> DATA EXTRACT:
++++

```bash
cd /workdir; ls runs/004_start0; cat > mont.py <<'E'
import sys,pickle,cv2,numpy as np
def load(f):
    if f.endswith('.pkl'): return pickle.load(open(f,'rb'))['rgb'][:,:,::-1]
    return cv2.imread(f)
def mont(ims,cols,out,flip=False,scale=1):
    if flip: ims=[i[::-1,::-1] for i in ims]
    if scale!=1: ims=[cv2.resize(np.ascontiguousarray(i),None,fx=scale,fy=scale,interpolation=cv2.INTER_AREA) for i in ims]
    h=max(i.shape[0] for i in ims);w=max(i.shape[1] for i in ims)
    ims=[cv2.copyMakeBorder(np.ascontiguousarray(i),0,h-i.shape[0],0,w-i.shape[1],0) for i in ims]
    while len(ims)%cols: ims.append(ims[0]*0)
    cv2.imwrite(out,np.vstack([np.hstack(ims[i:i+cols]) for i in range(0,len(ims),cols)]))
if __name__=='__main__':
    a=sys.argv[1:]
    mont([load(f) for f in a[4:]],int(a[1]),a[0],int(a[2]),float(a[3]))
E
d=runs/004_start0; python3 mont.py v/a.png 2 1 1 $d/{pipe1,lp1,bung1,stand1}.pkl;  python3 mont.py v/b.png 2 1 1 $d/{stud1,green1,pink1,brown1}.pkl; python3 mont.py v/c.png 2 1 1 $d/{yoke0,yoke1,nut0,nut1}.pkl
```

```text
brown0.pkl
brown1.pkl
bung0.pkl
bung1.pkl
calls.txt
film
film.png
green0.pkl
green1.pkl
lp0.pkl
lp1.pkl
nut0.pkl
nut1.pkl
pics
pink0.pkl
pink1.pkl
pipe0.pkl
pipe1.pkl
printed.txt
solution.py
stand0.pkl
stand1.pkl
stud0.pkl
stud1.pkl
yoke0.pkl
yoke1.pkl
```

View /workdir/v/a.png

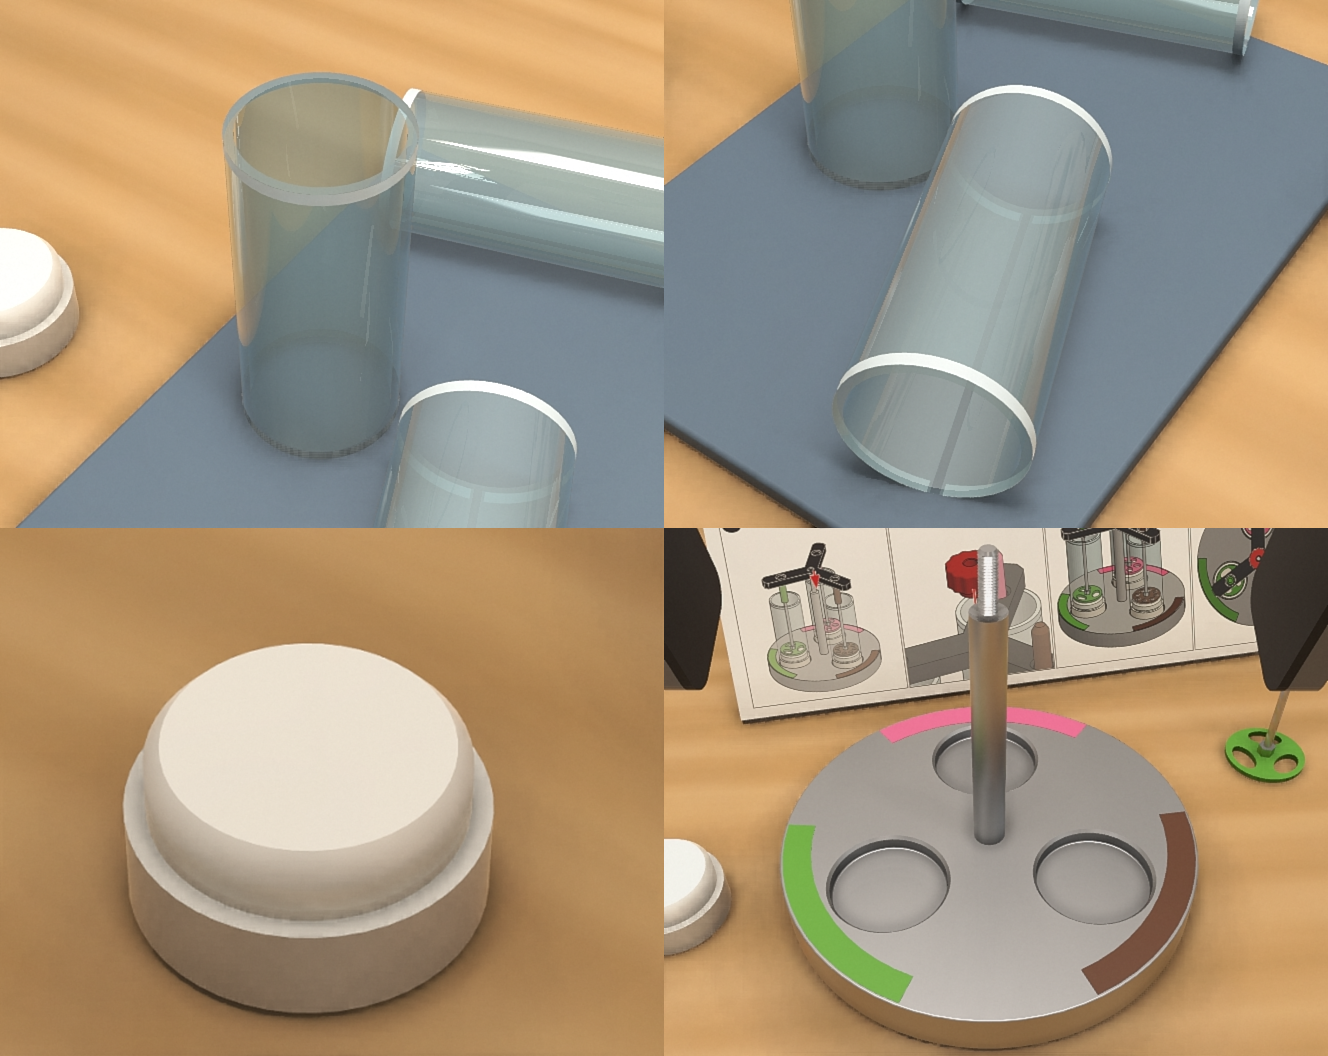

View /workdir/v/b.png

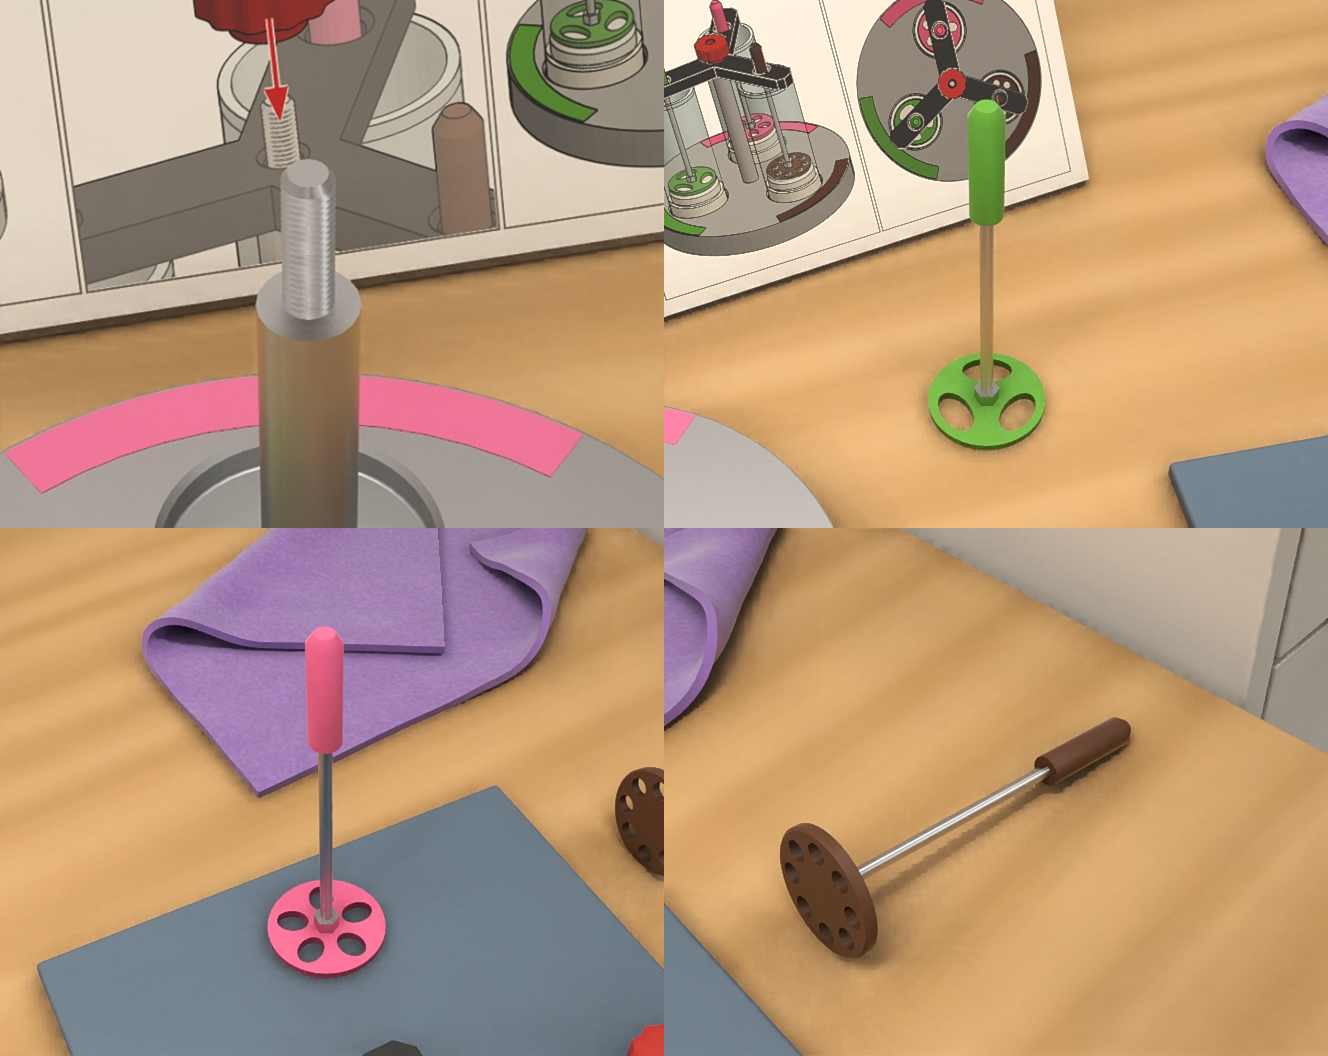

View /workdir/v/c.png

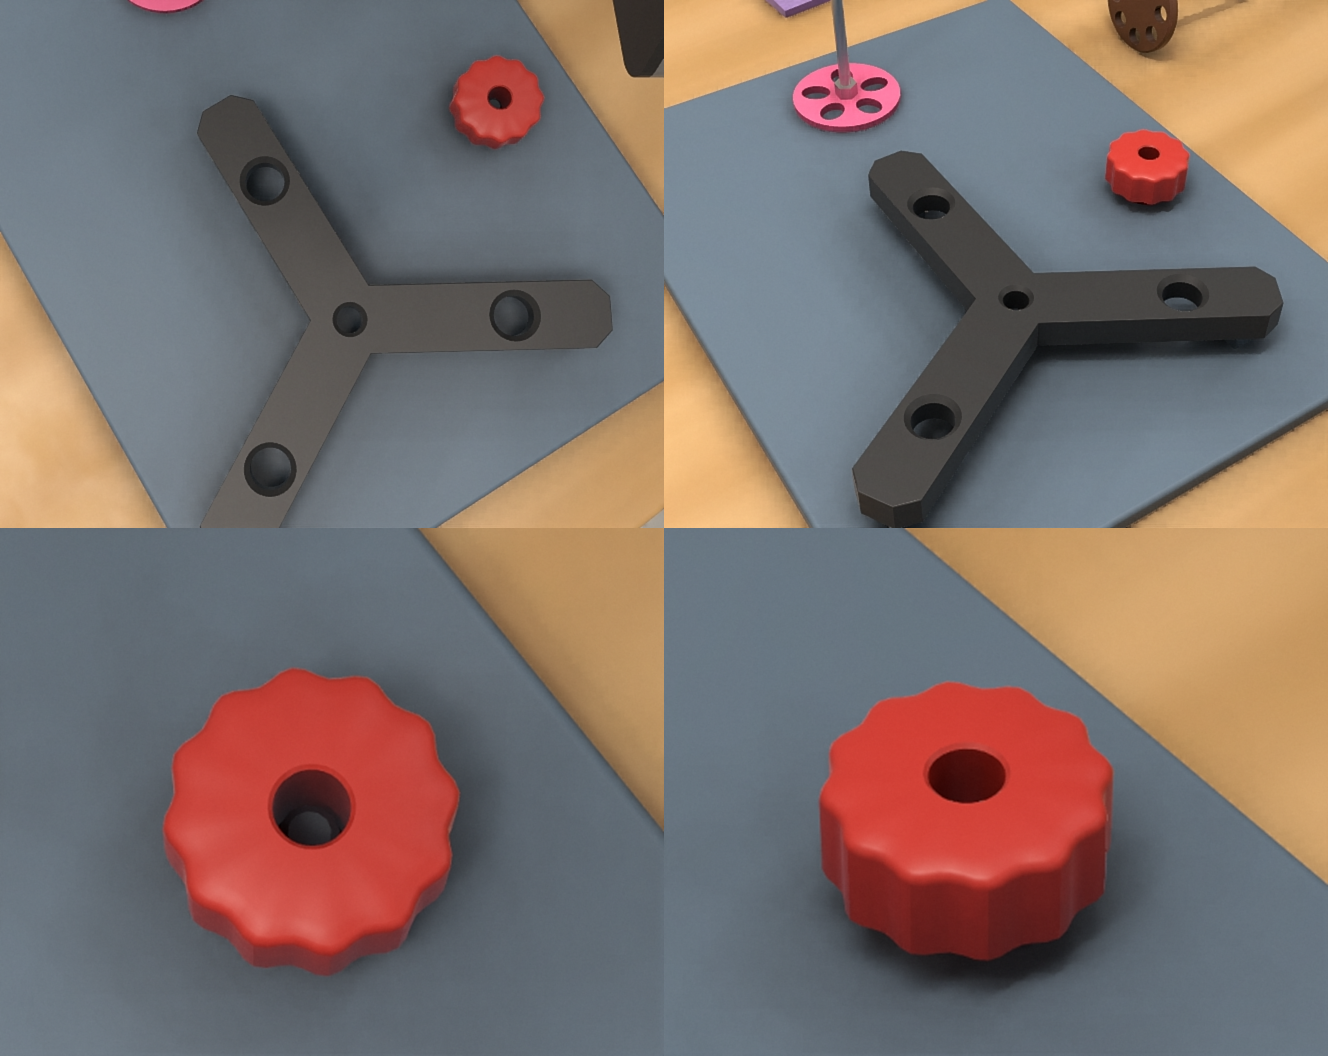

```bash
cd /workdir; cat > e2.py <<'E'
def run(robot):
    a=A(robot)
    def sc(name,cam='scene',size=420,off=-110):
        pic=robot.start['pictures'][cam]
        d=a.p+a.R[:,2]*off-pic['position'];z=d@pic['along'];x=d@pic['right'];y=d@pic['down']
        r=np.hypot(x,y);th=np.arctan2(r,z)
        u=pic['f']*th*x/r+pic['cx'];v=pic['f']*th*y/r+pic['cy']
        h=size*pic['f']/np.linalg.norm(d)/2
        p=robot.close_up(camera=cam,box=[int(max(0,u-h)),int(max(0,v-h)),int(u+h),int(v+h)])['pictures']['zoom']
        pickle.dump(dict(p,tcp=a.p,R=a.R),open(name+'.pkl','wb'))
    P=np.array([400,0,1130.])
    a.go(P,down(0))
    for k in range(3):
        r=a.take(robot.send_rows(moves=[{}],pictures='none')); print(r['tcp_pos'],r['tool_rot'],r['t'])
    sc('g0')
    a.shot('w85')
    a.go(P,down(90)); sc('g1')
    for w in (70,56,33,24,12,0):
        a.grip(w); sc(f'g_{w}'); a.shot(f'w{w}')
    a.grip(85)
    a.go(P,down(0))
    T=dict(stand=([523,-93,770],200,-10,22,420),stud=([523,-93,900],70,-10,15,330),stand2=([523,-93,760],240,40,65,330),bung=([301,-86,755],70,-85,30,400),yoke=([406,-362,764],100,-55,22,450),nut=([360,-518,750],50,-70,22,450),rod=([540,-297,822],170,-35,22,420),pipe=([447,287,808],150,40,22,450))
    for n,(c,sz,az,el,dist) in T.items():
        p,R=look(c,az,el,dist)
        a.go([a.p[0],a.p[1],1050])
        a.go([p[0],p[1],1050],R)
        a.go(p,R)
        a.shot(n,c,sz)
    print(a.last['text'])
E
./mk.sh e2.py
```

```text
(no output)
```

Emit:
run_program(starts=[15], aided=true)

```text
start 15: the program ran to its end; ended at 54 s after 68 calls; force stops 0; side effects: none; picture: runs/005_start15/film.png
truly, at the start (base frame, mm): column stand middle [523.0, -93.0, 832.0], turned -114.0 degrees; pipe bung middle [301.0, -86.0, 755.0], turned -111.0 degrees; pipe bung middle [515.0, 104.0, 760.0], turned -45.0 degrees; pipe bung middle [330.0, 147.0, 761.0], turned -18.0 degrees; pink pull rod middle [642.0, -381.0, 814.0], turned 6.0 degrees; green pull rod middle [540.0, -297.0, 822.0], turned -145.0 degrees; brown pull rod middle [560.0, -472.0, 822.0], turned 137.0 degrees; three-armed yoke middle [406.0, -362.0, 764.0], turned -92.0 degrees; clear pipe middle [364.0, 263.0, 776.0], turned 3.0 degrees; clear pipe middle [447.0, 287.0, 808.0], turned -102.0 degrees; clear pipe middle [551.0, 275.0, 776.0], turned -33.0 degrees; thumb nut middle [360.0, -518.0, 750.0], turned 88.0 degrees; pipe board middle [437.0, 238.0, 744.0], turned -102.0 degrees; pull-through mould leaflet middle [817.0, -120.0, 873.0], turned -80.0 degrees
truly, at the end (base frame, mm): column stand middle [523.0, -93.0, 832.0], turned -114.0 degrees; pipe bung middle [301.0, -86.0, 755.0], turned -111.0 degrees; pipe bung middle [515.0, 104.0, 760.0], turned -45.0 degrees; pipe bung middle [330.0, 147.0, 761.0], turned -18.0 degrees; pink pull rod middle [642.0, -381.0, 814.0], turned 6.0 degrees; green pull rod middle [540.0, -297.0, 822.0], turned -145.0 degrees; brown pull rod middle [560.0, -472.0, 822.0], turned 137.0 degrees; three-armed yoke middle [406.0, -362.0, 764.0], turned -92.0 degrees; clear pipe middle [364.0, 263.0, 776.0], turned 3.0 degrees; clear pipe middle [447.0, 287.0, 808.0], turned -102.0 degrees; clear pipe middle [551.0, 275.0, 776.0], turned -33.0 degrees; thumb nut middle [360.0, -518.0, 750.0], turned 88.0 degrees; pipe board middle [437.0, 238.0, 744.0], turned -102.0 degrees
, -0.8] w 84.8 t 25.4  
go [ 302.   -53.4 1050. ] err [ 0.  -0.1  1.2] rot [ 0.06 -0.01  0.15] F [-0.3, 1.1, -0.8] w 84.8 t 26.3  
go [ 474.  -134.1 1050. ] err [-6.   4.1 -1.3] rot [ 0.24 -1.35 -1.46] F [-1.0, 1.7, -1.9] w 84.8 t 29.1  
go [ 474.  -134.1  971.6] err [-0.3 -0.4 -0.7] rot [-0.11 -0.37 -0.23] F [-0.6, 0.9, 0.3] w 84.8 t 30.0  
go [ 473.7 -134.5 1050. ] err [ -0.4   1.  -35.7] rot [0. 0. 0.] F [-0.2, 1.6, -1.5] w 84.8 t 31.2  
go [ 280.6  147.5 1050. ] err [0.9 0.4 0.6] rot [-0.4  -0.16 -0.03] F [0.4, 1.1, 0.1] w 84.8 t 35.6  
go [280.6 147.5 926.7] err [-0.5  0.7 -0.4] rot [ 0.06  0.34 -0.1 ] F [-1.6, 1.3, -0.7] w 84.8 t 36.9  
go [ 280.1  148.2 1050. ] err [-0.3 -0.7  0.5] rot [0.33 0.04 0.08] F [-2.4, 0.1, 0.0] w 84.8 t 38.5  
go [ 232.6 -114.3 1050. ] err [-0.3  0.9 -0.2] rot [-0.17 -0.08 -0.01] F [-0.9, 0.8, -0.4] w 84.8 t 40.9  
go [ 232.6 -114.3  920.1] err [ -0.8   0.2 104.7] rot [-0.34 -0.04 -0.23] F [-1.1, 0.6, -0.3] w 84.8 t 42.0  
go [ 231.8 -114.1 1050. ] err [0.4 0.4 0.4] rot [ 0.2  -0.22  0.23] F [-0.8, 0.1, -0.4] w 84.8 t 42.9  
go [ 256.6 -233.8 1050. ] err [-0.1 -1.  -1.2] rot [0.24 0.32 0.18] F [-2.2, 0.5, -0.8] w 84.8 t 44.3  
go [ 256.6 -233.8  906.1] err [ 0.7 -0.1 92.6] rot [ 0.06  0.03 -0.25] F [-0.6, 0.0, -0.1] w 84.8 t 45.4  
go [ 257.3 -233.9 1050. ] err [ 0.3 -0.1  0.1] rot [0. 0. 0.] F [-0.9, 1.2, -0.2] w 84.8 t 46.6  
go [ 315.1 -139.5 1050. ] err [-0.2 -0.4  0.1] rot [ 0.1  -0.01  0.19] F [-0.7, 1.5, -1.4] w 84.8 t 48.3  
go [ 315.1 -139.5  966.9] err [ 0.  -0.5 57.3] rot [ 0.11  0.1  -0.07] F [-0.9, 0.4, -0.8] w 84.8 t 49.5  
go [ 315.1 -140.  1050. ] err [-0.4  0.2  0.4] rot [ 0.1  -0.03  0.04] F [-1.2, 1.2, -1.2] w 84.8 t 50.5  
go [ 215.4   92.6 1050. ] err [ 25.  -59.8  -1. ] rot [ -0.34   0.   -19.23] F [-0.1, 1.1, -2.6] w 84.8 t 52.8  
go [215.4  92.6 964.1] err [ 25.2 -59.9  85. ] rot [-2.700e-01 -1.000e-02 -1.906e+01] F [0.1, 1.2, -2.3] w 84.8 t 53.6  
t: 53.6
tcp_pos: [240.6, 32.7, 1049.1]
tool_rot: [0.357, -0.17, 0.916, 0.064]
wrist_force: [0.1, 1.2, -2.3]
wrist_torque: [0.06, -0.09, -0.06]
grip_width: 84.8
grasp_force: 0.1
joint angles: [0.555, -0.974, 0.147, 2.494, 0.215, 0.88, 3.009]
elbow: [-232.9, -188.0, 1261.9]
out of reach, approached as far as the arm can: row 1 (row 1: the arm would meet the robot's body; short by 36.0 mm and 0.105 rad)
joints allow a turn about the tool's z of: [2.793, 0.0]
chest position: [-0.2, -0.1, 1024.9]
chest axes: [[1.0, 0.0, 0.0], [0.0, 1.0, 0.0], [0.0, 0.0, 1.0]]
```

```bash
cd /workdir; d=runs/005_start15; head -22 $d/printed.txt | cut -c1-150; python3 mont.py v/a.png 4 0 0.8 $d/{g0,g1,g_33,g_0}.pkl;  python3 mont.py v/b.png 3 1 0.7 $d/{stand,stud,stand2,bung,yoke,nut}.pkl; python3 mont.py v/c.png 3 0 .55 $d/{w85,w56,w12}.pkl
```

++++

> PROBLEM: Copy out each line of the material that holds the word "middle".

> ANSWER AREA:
truly, at the start (base frame, mm): column stand middle [523.0, -93.0, 832.0], turned -114.0 degrees; pipe bung middle [301.0, -86.0, 755.0], turned -111.0 degrees; pipe bung middle [515.0, 104.0, 760.0], turned -45.0 degrees; pipe bung middle [330.0, 147.0, 761.0], turned -18.0 degrees; pink pull rod middle [642.0, -381.0, 814.0], turned 6.0 degrees; green pull rod middle [540.0, -297.0, 822.0], turned -145.0 degrees; brown pull rod middle [560.0, -472.0, 822.0], turned 137.0 degrees; three-armed yoke middle [406.0, -362.0, 764.0], turned -92.0 degrees; clear pipe middle [364.0, 263.0, 776.0], turned 3.0 degrees; clear pipe middle [447.0, 287.0, 808.0], turned -102.0 degrees; clear pipe middle [551.0, 275.0, 776.0], turned -33.0 degrees; thumb nut middle [360.0, -518.0, 750.0], turned 88.0 degrees; pipe board middle [437.0, 238.0, 744.0], turned -102.0 degrees; pull-through mould leaflet middle [817.0, -120.0, 873.0], turned -80.0 degrees
truly, at the end (base frame, mm): column stand middle [523.0, -93.0, 832.0], turned -114.0 degrees; pipe bung middle [301.0, -86.0, 755.0], turned -111.0 degrees; pipe bung middle [515.0, 104.0, 760.0], turned -45.0 degrees; pipe bung middle [330.0, 147.0, 761.0], turned -18.0 degrees; pink pull rod middle [642.0, -381.0, 814.0], turned 6.0 degrees; green pull rod middle [540.0, -297.0, 822.0], turned -145.0 degrees; brown pull rod middle [560.0, -472.0, 822.0], turned 137.0 degrees; three-armed yoke middle [406.0, -362.0, 764.0], turned -92.0 degrees; clear pipe middle [364.0, 263.0, 776.0], turned 3.0 degrees; clear pipe middle [447.0, 287.0, 808.0], turned -102.0 degrees; clear pipe middle [551.0, 275.0, 776.0], turned -33.0 degrees; thumb nut middle [360.0, -518.0, 750.0], turned 88.0 degrees; pipe board middle [437.0, 238.0, 744.0], turned -102.0 degrees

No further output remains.